La forme ronde de la cavité est parfaitement adaptée à la forme de l’essaim, nous allons ainsi éviter les angles morts qui sont souvent favorable à l’implantation de la teigne.
La ruche tronc, c’est un bio-top particulièrement favorable, une épaisseur et une qualité du matériau permettant une super isolation, une forme ronde pour mieux correspondre aux abeilles,….

Inspiré du travail de nos ancêtres qui lors de la sédentarisation ont réalisé ces premiers ouvrages, la ruche porte la sagesse de nos traditions.
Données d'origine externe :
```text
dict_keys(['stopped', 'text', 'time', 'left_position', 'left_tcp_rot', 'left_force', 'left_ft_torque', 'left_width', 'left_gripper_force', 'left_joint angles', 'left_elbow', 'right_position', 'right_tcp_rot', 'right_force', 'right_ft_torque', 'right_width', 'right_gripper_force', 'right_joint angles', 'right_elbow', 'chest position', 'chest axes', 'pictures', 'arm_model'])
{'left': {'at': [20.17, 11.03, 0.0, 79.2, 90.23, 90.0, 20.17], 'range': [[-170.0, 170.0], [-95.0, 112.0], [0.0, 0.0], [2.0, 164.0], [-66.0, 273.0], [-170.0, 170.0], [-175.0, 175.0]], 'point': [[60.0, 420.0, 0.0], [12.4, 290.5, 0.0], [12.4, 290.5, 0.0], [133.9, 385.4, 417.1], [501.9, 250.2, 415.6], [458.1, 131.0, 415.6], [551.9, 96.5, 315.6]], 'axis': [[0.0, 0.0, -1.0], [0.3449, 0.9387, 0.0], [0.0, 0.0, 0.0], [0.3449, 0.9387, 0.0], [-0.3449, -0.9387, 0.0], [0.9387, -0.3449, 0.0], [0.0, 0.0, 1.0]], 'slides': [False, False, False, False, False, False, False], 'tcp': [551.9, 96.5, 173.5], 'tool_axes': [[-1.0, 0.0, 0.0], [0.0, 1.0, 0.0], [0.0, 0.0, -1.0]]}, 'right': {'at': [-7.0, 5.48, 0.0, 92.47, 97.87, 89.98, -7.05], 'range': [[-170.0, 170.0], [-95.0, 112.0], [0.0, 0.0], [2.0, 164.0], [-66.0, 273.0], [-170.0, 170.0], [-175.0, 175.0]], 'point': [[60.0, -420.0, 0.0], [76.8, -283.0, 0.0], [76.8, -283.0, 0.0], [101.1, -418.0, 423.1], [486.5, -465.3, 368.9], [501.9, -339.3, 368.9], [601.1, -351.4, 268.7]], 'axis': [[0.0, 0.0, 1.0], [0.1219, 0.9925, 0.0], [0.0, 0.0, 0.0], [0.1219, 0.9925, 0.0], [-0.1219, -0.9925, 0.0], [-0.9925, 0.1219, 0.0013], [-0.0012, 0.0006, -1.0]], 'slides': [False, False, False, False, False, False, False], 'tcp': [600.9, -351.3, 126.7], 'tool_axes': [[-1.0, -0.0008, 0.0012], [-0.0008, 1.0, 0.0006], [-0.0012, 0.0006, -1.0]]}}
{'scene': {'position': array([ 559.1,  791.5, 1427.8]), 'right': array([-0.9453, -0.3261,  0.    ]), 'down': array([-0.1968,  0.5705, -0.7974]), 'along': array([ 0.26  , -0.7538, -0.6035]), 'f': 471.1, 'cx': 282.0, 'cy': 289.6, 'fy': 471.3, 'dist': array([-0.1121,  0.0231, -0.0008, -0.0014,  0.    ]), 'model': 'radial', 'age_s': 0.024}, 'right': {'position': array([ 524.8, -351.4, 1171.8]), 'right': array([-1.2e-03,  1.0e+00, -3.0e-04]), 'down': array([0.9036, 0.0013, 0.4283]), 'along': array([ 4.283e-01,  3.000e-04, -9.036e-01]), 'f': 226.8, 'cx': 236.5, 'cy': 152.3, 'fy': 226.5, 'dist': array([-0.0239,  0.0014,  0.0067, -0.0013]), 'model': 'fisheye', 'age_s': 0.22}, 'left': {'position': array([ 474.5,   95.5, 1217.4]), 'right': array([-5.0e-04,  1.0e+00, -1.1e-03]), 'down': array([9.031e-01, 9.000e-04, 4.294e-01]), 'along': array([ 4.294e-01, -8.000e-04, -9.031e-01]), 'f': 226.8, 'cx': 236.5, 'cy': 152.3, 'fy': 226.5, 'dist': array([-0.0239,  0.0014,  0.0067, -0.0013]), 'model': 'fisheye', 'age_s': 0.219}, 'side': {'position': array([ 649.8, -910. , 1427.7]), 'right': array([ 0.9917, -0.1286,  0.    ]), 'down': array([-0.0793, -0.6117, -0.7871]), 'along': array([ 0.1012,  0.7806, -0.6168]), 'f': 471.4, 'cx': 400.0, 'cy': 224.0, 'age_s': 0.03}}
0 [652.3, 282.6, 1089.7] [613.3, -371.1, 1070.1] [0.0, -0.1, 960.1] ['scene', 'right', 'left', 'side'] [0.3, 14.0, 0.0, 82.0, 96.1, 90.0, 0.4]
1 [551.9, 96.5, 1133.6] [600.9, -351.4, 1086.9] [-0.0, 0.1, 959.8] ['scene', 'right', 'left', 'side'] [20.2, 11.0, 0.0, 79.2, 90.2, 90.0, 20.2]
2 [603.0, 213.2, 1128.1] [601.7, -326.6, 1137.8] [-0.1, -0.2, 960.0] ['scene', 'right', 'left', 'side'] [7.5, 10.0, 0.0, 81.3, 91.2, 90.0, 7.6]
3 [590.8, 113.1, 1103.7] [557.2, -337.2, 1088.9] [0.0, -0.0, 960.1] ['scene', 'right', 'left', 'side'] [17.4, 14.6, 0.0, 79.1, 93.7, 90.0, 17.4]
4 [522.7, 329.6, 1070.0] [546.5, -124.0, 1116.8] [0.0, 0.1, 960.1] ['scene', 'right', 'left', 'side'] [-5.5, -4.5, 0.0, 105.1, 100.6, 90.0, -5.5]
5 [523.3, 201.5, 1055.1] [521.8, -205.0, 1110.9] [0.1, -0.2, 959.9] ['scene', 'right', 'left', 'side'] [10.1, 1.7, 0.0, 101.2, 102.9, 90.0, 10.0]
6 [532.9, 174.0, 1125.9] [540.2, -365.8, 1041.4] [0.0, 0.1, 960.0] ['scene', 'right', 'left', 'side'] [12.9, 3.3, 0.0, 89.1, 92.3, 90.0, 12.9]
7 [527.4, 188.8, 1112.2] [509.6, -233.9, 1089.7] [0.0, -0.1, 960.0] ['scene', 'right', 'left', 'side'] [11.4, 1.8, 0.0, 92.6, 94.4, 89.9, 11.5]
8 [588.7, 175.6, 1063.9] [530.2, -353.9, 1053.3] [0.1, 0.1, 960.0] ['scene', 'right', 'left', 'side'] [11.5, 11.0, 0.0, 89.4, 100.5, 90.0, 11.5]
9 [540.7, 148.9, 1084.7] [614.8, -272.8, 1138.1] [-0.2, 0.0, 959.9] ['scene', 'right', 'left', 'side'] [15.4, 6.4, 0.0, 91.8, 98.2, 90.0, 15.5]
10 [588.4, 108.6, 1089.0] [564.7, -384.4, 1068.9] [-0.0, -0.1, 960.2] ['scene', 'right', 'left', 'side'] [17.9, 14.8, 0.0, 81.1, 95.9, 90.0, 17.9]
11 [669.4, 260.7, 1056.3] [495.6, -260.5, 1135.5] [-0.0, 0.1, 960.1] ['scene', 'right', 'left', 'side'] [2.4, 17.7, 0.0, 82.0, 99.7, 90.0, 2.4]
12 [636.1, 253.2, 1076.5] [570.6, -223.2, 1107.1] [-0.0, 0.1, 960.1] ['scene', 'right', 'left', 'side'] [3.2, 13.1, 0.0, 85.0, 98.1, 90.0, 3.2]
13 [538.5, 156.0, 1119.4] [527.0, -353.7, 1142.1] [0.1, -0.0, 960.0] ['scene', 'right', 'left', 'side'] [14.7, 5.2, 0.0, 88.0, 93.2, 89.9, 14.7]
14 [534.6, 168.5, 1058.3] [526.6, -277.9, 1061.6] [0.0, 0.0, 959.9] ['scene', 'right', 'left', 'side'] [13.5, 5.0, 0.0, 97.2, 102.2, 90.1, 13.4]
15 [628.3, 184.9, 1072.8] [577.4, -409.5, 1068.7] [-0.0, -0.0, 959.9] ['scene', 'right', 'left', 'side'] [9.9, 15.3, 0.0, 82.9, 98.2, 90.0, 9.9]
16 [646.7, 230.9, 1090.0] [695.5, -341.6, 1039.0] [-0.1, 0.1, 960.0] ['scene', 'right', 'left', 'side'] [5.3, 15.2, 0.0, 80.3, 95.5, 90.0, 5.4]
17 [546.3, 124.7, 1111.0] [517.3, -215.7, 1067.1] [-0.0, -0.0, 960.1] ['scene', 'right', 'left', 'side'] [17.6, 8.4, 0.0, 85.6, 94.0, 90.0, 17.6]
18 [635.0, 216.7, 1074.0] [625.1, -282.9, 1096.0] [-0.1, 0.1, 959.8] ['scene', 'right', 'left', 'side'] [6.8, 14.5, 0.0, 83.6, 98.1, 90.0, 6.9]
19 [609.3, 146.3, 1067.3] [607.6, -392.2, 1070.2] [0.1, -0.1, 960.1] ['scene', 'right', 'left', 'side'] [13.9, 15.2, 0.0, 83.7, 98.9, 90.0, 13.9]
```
Le dessus de la ruche, sous le toit qui crée l’étanchéité à l’eau, est composé d’un systhème de trois clés qui permettront un accés au stockage de miel en limitant les dégats liés à l’intrusion. Ces clés viennent s’engouffrer dans une partie décaissée que nous allons réalisé soit au ciseau à bois soit à la défonçeuse.
A l’intérieur ni cadres, ni barettes, les abeilles vont construire librement leurs rayons. Une logique qui leur est propre va en guider l’orientation, la forme et la taille. Accrochés aux clés et aux parrois, les bréches vont s’étendre du haut jusqu’au bas sans discontinuité.
Seul à un tiers du bas, deux branches se croisant vont consolider l’ensemble. Quelques centimètres plus bas, le trou de vol, percé à travers la paroi, va permettre aux abeilles d’entrer et sortir de la ruche. Un trai d’une quinzaine de centimètres de large et de 8 à 10 mm de haut le constitue.
La conduite de la ruche tronc est évidement peu intrusive. Ici pas question d’accéder au couvain. Juste potentiellement par le haut de la ruche, récolter un peu de miel en Avril, Mai ou donner des tisanes pour accompagner les abeilles dans leur cycle.
La conduite de la ruche est laissée aux abeilles, il faut leur faire confiance, et accepter avec humilité notre humble place au sein du vivant.